The clarified water is dosed with sodium hypochlorite prior to storage to prevent bacterial growth and is then filtered using three Duo two stage filters. The first stage filters are multimedia (sand and anthracite) followed by granular activated carbon to further reduce suspended solids and ensure that organics and oil are removed to an acceptable level for demineralisation. Filter backwash water is recovered and returned to the 600m3 raw water storage tank.

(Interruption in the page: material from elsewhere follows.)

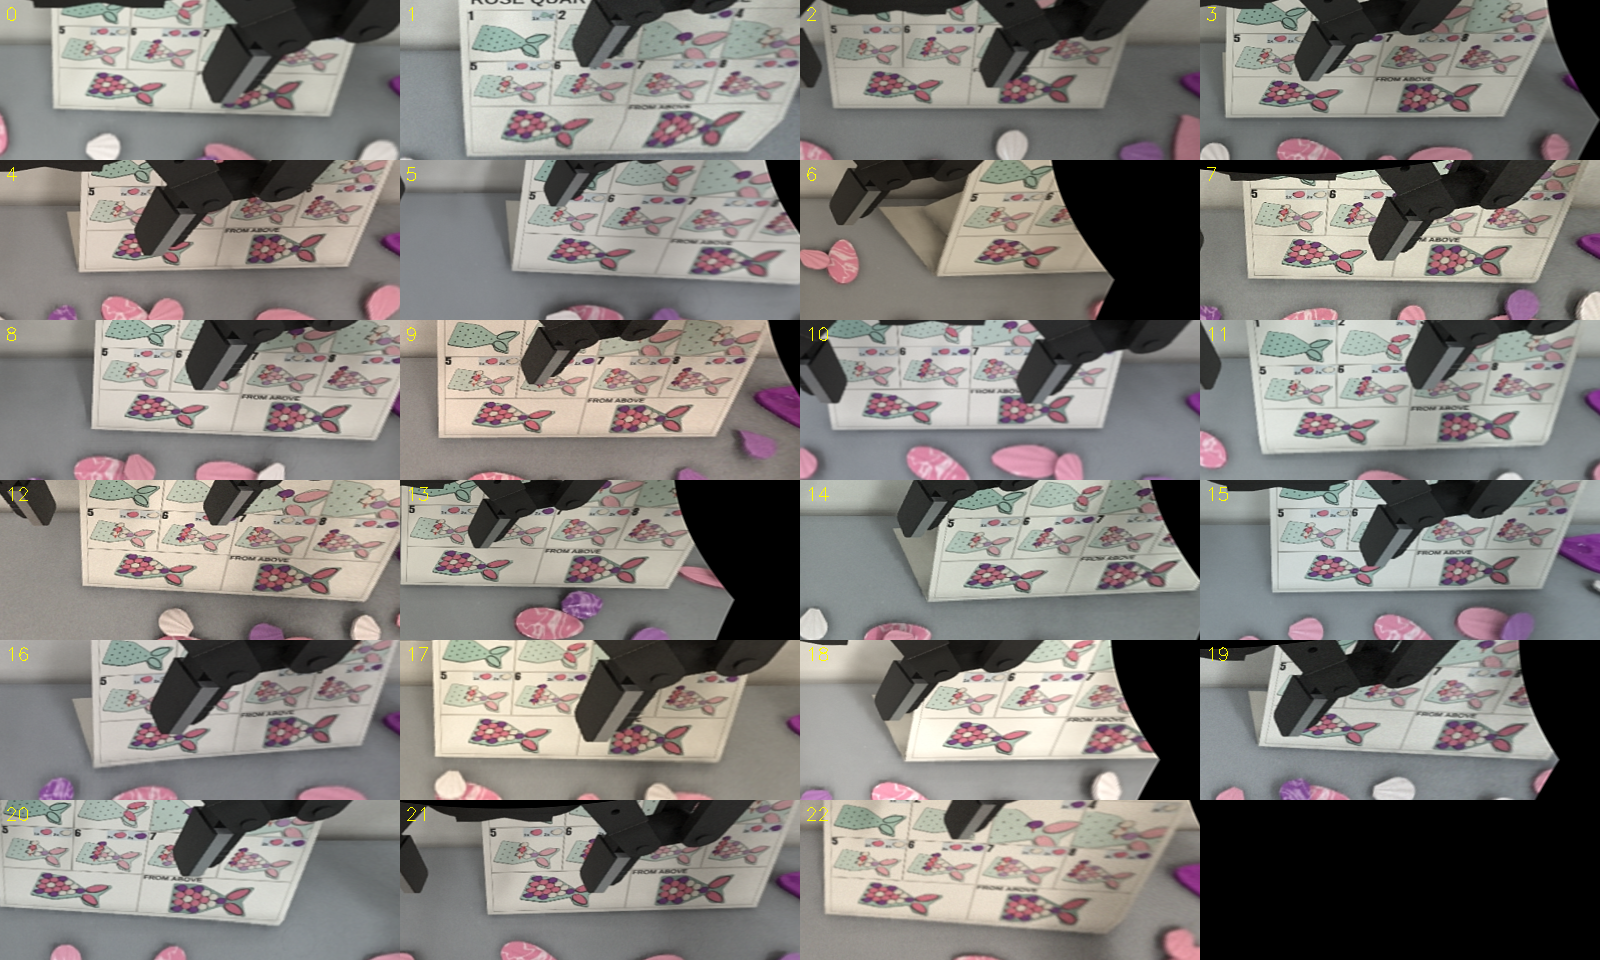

The Demineralisation section has two stages: reverse osmosis and ion exchange. The filtered water passes through three Sirion MegaRO reverse osmosis units to reduce dissolved impurities by up to 98% and organic matter by up to 99%. The high pressure pumps use variable speed drives to minimise power consumption. Reject water from the reverse osmosis units is collected and used for backwashing the filters. A mobile cleaning-in-place system is provided for membrane cleaning.

RO Permeate is collected in a permeate storage tank and pumped to three Rapide Strata ion exchange demineralisation units. These each comprise cation exchange, anion exchange and a HiPol cation polisher. The advanced short-cycle regeneration sequence and stratified anion bed allows regeneration in less than 60 minutes plus reduced chemical and regeneration water consumption compared to conventional ion exchange plant. Demineralised water is stored in a 1200m3 Treated Water Tank with online quality monitoring for conductivity, sodium and silica.

The plant was commissioned early in 2013 and has performed consistently over twelve months in which it has seen a full range of seasonal river water quality variation. It has proved cost effective and the in-plant water recycling and low chemical consumption has met Tata Steel’s water footprint and sustainability goals.